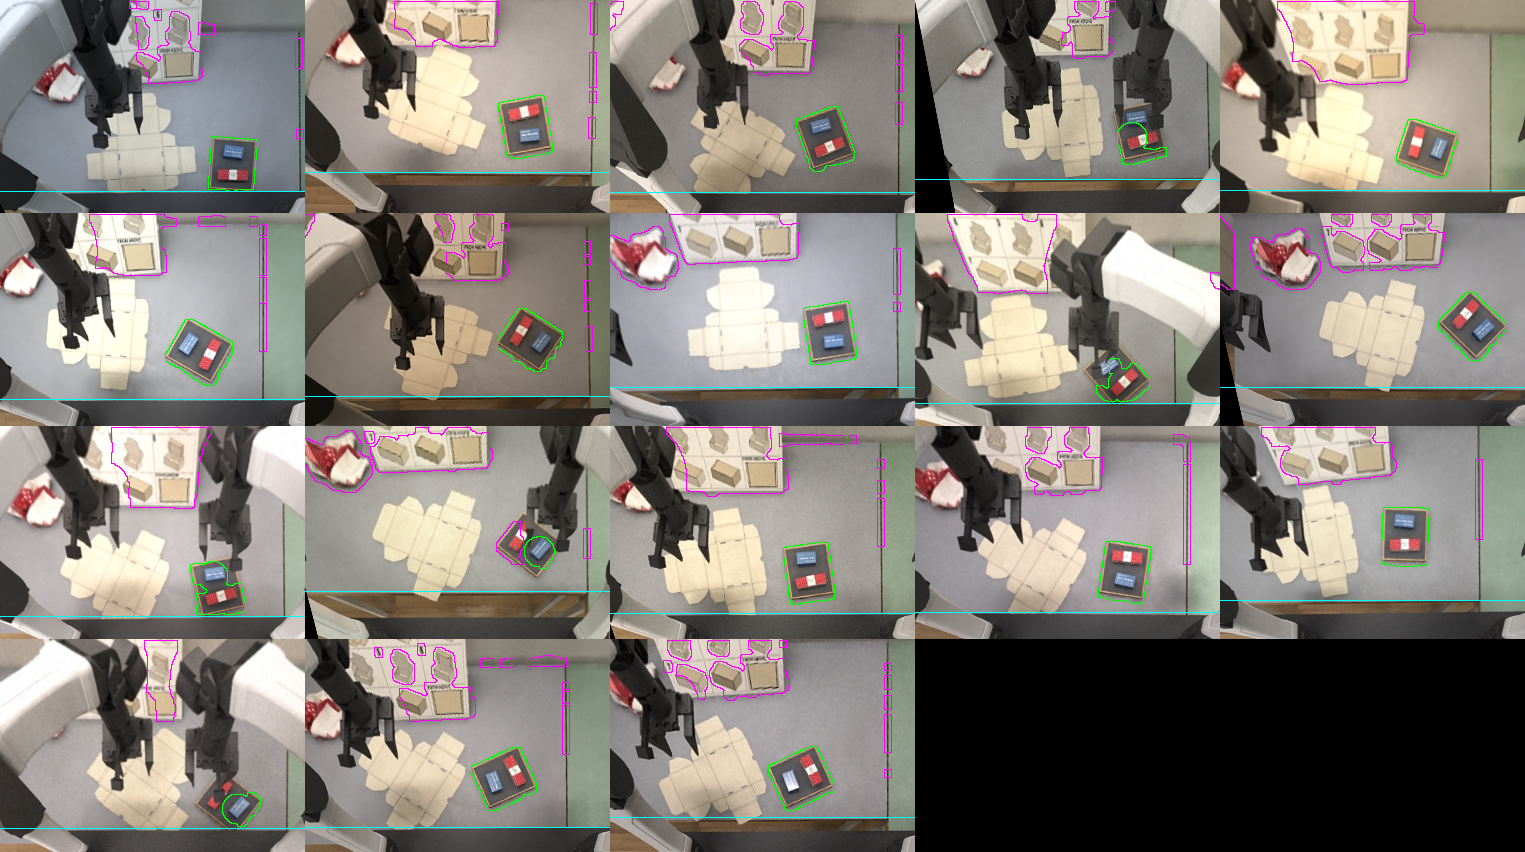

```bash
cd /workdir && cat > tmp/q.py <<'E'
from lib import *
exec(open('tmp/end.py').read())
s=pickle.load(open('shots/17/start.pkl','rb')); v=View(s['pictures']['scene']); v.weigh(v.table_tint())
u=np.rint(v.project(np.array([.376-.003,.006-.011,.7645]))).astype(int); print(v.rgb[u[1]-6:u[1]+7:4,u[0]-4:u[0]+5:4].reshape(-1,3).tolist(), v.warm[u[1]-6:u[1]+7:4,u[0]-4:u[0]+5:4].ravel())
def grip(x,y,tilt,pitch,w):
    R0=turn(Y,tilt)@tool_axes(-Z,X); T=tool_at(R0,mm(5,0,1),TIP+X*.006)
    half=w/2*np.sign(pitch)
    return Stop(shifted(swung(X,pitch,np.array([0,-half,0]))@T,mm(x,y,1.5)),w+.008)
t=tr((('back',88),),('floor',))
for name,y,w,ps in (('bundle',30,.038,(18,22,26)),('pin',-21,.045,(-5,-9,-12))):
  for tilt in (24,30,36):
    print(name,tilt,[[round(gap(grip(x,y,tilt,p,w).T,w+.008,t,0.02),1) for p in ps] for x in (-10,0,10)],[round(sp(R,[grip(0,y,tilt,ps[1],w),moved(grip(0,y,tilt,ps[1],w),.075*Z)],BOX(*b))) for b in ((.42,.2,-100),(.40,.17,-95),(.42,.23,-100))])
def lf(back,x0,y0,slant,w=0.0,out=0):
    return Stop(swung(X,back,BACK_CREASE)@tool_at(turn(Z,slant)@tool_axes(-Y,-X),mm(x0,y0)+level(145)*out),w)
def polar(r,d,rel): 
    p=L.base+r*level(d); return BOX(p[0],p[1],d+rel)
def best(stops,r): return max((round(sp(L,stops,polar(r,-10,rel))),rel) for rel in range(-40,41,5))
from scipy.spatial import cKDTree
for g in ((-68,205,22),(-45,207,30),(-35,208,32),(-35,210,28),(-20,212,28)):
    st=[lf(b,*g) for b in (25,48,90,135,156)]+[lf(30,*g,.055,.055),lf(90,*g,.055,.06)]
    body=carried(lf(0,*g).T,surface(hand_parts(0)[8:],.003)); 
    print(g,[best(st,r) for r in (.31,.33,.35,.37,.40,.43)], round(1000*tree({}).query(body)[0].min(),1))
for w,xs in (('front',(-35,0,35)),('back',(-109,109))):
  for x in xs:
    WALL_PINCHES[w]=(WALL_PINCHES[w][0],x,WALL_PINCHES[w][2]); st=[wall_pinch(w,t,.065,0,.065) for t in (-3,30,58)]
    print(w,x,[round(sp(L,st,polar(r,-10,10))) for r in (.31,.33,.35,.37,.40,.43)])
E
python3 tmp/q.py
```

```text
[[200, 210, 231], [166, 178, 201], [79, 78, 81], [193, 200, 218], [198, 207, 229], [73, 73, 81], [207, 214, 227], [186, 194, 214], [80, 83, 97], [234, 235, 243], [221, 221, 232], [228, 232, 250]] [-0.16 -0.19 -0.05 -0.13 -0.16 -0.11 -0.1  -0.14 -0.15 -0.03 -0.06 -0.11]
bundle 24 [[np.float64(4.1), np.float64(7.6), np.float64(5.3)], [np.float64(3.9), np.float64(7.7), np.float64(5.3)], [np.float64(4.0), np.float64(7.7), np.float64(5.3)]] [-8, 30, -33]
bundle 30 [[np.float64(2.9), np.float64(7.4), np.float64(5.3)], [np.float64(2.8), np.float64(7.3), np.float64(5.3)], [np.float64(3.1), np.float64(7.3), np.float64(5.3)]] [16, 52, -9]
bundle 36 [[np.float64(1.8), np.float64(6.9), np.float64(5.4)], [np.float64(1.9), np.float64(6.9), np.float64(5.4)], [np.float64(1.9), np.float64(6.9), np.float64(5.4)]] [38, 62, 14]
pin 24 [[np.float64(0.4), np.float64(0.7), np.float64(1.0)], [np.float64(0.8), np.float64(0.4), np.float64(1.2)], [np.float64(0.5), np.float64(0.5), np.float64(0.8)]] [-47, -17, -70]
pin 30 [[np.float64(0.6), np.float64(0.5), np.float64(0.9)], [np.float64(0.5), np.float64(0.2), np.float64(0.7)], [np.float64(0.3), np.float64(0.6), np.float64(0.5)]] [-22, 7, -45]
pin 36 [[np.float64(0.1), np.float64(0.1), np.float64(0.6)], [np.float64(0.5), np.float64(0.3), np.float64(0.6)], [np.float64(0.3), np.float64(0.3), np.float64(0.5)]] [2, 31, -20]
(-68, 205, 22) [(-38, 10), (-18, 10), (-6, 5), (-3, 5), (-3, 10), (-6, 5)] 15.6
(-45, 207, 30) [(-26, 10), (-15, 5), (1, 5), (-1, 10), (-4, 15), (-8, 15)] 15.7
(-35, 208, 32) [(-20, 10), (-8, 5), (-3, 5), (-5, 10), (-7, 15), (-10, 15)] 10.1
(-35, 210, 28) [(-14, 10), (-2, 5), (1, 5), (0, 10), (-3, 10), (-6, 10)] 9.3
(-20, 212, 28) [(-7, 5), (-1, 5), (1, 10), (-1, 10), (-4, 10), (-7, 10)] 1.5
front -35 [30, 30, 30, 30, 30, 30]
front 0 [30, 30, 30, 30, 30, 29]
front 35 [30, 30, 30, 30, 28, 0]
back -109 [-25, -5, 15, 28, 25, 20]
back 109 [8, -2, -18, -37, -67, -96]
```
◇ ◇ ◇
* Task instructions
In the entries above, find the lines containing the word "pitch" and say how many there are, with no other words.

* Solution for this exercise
3